His first research students at Florida Tech worked on wetland conservation questions and one of those projects was on frogs. Around that same time, Bush received his first research grant to pursue his main area of interest, the paleoecology (ecological history of climate change and human activity) in South America. Frogs and Florida wetland research was largely forgotten as he busied himself with work in Amazonia the Andes and the Galapagos.

But as evidence of global climate change mounted, and as the local discussion over the value of small wetlands became more intense, he decided that a return to the frog survey data of 20 years ago might be in order.

“The way we had surveyed frogs in the 1990s was to stand beside a pond about an hour after sunset and listen for five minutes. We documented all the frogs that we heard in that time,” Bush said. “This technique was the standard method of conducting surveys for frogs and toads. Of course, those surveys would be influenced by the skill of the listener at hearing and identifying the calls. Surely, I thought, in the age of phones and apps there must be an app for that. But there wasn’t.”

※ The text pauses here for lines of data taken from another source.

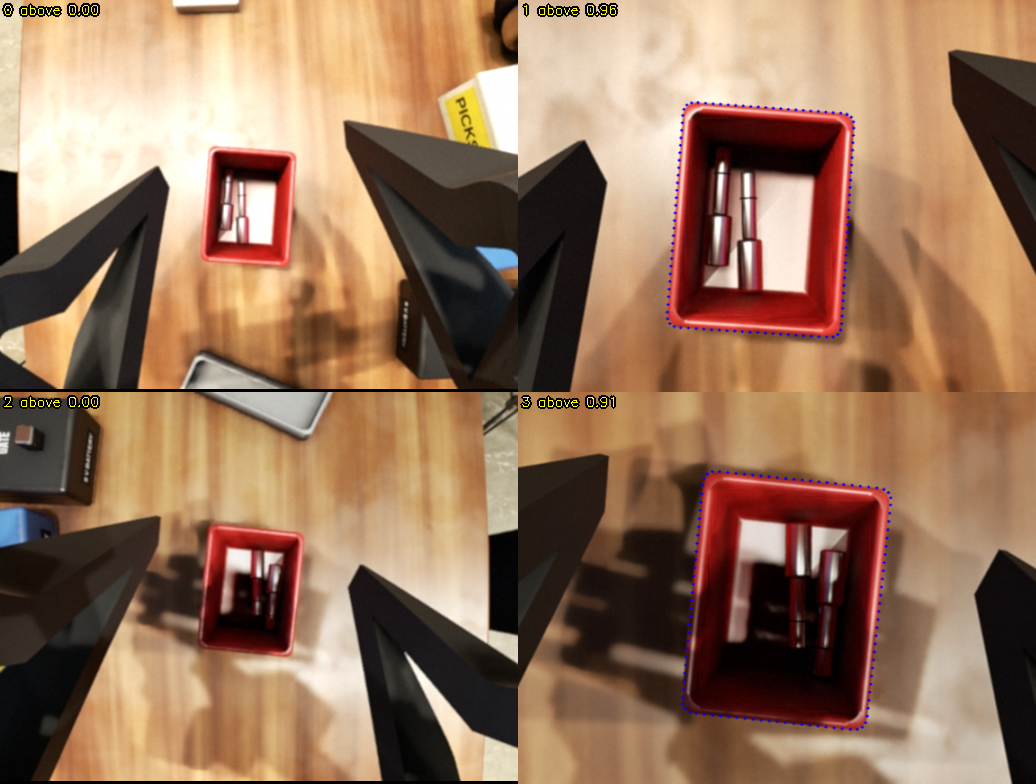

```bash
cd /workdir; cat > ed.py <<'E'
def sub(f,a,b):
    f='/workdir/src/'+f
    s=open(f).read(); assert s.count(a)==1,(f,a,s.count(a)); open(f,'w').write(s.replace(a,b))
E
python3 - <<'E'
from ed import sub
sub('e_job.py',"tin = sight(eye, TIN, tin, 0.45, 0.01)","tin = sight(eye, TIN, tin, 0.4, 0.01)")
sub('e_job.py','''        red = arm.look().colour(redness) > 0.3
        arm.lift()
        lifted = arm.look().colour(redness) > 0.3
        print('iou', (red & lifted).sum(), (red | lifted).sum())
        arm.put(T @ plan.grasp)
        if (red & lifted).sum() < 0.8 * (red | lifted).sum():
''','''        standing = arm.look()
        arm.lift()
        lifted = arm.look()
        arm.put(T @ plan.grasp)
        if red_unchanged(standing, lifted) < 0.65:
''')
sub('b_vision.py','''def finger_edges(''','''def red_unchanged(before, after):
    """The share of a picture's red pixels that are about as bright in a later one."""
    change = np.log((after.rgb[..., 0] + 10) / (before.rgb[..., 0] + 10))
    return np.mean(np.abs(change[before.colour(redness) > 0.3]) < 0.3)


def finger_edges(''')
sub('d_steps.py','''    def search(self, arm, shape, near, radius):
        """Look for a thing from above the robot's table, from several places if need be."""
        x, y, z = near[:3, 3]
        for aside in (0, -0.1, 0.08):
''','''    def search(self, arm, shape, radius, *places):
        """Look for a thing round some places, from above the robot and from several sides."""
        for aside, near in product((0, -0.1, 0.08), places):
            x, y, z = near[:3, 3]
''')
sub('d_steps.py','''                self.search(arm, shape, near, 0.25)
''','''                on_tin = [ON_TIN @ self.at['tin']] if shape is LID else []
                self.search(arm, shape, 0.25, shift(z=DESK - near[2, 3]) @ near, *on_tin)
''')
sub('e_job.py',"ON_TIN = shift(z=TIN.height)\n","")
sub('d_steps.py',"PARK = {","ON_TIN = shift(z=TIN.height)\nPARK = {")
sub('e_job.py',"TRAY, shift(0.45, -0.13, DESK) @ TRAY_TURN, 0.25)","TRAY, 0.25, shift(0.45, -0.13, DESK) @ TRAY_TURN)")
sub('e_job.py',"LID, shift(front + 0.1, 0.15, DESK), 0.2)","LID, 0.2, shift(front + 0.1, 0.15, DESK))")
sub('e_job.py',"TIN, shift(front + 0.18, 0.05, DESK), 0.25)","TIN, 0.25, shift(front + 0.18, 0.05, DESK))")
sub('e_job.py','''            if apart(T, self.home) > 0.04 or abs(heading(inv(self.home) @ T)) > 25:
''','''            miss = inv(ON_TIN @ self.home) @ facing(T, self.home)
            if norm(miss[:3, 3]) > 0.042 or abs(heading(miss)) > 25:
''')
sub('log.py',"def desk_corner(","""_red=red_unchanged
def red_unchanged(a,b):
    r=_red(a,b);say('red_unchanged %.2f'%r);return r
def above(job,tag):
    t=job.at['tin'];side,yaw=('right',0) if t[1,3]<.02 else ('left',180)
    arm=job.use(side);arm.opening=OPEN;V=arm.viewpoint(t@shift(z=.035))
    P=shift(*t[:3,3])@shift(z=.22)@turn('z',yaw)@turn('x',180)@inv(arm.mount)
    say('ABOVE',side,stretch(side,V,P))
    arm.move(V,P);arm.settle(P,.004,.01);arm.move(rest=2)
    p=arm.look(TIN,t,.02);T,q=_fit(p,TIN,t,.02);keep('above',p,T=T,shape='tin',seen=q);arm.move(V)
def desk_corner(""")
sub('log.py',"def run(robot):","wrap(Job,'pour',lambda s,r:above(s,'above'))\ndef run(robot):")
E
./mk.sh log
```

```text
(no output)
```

Citizen Science initiatives were in place to document frog calls up and down the country. These volunteers provided essential data that, when viewed as a whole, told the story of how frogs and toads were responding to multiple pressures from urbanization to pollution and climate change.

“An app that used the latest techniques in voice recognition could help to standardize the quality of those efforts,” Bush said.

In June the team launched a free app called WhatFrog on I-Tunes. Crowd-sourcing will improve the performance of the voice-recognition algorithms. The more users the app gets, the more recordings will be made, and once checked for accuracy, the new recordings will be added to our library. The more recordings that there are of each type of frog the more accurate will be the identification.

Currently the app contains enough recordings to identify about 40 of the commonest frogs and toads in the USA. They hope to expand this number, improve accuracy and enable some game-like features within the app.

“We hope that teachers, students, and naturalists will find the app useful, entertaining and educational,” Bush said. “The average age of citizen scientists is 55, perhaps by introducing an app like this that connects to social media we can attract a different, younger, cohort of enthusiasts inspired to protect our wildlife.”